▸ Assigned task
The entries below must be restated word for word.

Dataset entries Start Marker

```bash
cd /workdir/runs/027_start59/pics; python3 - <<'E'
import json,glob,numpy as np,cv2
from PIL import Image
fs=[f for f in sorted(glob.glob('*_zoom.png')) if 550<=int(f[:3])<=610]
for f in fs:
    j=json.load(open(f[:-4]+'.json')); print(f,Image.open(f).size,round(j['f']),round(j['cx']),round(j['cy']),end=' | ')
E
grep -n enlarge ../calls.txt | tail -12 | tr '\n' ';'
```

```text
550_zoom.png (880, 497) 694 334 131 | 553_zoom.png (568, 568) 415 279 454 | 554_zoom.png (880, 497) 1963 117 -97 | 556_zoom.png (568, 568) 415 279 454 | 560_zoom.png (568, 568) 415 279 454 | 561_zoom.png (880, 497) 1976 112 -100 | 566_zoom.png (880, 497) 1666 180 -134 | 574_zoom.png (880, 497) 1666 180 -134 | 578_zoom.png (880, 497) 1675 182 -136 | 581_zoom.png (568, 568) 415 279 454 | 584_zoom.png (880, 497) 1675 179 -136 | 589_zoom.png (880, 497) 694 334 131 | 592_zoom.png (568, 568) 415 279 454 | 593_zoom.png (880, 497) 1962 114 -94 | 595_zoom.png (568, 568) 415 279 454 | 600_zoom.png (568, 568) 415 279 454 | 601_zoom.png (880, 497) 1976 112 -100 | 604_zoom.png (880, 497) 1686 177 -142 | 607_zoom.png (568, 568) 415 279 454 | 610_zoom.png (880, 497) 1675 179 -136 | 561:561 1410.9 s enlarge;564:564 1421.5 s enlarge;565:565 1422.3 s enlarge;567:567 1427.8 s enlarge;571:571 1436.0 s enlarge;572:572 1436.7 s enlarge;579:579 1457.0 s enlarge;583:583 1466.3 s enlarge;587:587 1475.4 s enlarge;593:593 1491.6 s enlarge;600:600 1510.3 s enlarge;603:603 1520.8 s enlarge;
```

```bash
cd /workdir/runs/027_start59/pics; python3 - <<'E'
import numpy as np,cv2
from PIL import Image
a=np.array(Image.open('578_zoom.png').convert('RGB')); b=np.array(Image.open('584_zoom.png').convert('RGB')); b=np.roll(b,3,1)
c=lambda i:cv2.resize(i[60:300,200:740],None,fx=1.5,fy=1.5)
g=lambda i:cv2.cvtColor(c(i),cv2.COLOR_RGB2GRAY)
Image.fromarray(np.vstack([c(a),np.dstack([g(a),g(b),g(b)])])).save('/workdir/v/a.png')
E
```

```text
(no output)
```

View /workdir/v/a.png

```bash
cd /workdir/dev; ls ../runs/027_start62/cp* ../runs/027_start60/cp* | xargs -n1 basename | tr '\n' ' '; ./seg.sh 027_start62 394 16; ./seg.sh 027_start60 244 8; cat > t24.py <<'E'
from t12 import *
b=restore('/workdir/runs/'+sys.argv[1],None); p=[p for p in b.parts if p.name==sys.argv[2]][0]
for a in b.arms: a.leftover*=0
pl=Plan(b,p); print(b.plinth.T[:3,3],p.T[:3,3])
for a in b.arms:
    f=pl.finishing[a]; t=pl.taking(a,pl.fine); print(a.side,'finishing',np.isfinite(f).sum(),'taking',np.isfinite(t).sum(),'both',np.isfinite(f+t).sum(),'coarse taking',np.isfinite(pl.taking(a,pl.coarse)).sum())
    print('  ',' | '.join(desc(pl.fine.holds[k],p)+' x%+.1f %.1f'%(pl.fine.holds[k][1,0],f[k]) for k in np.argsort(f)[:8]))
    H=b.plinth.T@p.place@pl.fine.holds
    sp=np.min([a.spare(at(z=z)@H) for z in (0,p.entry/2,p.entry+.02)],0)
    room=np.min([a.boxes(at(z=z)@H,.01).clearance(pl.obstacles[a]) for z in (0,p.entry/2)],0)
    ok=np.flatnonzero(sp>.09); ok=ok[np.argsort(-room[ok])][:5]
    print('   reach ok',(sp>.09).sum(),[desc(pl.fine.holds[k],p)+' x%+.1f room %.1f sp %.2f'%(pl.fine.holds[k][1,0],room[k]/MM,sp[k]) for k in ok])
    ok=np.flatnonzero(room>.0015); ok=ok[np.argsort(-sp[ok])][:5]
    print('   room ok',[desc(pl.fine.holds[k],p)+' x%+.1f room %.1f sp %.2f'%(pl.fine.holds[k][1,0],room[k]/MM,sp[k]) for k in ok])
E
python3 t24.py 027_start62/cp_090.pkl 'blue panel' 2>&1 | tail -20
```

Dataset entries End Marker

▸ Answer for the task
```bash
cd /workdir/runs/027_start59/pics; python3 - <<'E'
import json,glob,numpy as np,cv2
from PIL import Image
fs=[f for f in sorted(glob.glob('*_zoom.png')) if 550<=int(f[:3])<=610]
for f in fs:
    j=json.load(open(f[:-4]+'.json')); print(f,Image.open(f).size,round(j['f']),round(j['cx']),round(j['cy']),end=' | ')
E
grep -n enlarge ../calls.txt | tail -12 | tr '\n' ';'
```

```text
550_zoom.png (880, 497) 694 334 131 | 553_zoom.png (568, 568) 415 279 454 | 554_zoom.png (880, 497) 1963 117 -97 | 556_zoom.png (568, 568) 415 279 454 | 560_zoom.png (568, 568) 415 279 454 | 561_zoom.png (880, 497) 1976 112 -100 | 566_zoom.png (880, 497) 1666 180 -134 | 574_zoom.png (880, 497) 1666 180 -134 | 578_zoom.png (880, 497) 1675 182 -136 | 581_zoom.png (568, 568) 415 279 454 | 584_zoom.png (880, 497) 1675 179 -136 | 589_zoom.png (880, 497) 694 334 131 | 592_zoom.png (568, 568) 415 279 454 | 593_zoom.png (880, 497) 1962 114 -94 | 595_zoom.png (568, 568) 415 279 454 | 600_zoom.png (568, 568) 415 279 454 | 601_zoom.png (880, 497) 1976 112 -100 | 604_zoom.png (880, 497) 1686 177 -142 | 607_zoom.png (568, 568) 415 279 454 | 610_zoom.png (880, 497) 1675 179 -136 | 561:561 1410.9 s enlarge;564:564 1421.5 s enlarge;565:565 1422.3 s enlarge;567:567 1427.8 s enlarge;571:571 1436.0 s enlarge;572:572 1436.7 s enlarge;579:579 1457.0 s enlarge;583:583 1466.3 s enlarge;587:587 1475.4 s enlarge;593:593 1491.6 s enlarge;600:600 1510.3 s enlarge;603:603 1520.8 s enlarge;
```

```bash
cd /workdir/runs/027_start59/pics; python3 - <<'E'
import numpy as np,cv2
from PIL import Image
a=np.array(Image.open('578_zoom.png').convert('RGB')); b=np.array(Image.open('584_zoom.png').convert('RGB')); b=np.roll(b,3,1)
c=lambda i:cv2.resize(i[60:300,200:740],None,fx=1.5,fy=1.5)
g=lambda i:cv2.cvtColor(c(i),cv2.COLOR_RGB2GRAY)
Image.fromarray(np.vstack([c(a),np.dstack([g(a),g(b),g(b)])])).save('/workdir/v/a.png')
E
```

```text
(no output)
```

View /workdir/v/a.png

```bash
cd /workdir/dev; ls ../runs/027_start62/cp* ../runs/027_start60/cp* | xargs -n1 basename | tr '\n' ' '; ./seg.sh 027_start62 394 16; ./seg.sh 027_start60 244 8; cat > t24.py <<'E'
from t12 import *
b=restore('/workdir/runs/'+sys.argv[1],None); p=[p for p in b.parts if p.name==sys.argv[2]][0]
for a in b.arms: a.leftover*=0
pl=Plan(b,p); print(b.plinth.T[:3,3],p.T[:3,3])
for a in b.arms:
    f=pl.finishing[a]; t=pl.taking(a,pl.fine); print(a.side,'finishing',np.isfinite(f).sum(),'taking',np.isfinite(t).sum(),'both',np.isfinite(f+t).sum(),'coarse taking',np.isfinite(pl.taking(a,pl.coarse)).sum())
    print('  ',' | '.join(desc(pl.fine.holds[k],p)+' x%+.1f %.1f'%(pl.fine.holds[k][1,0],f[k]) for k in np.argsort(f)[:8]))
    H=b.plinth.T@p.place@pl.fine.holds
    sp=np.min([a.spare(at(z=z)@H) for z in (0,p.entry/2,p.entry+.02)],0)
    room=np.min([a.boxes(at(z=z)@H,.01).clearance(pl.obstacles[a]) for z in (0,p.entry/2)],0)
    ok=np.flatnonzero(sp>.09); ok=ok[np.argsort(-room[ok])][:5]
    print('   reach ok',(sp>.09).sum(),[desc(pl.fine.holds[k],p)+' x%+.1f room %.1f sp %.2f'%(pl.fine.holds[k][1,0],room[k]/MM,sp[k]) for k in ok])
    ok=np.flatnonzero(room>.0015); ok=ok[np.argsort(-sp[ok])][:5]
    print('   room ok',[desc(pl.fine.holds[k],p)+' x%+.1f room %.1f sp %.2f'%(pl.fine.holds[k][1,0],room[k]/MM,sp[k]) for k in ok])
E
python3 t24.py 027_start62/cp_090.pkl 'blue panel' 2>&1 | tail -20
```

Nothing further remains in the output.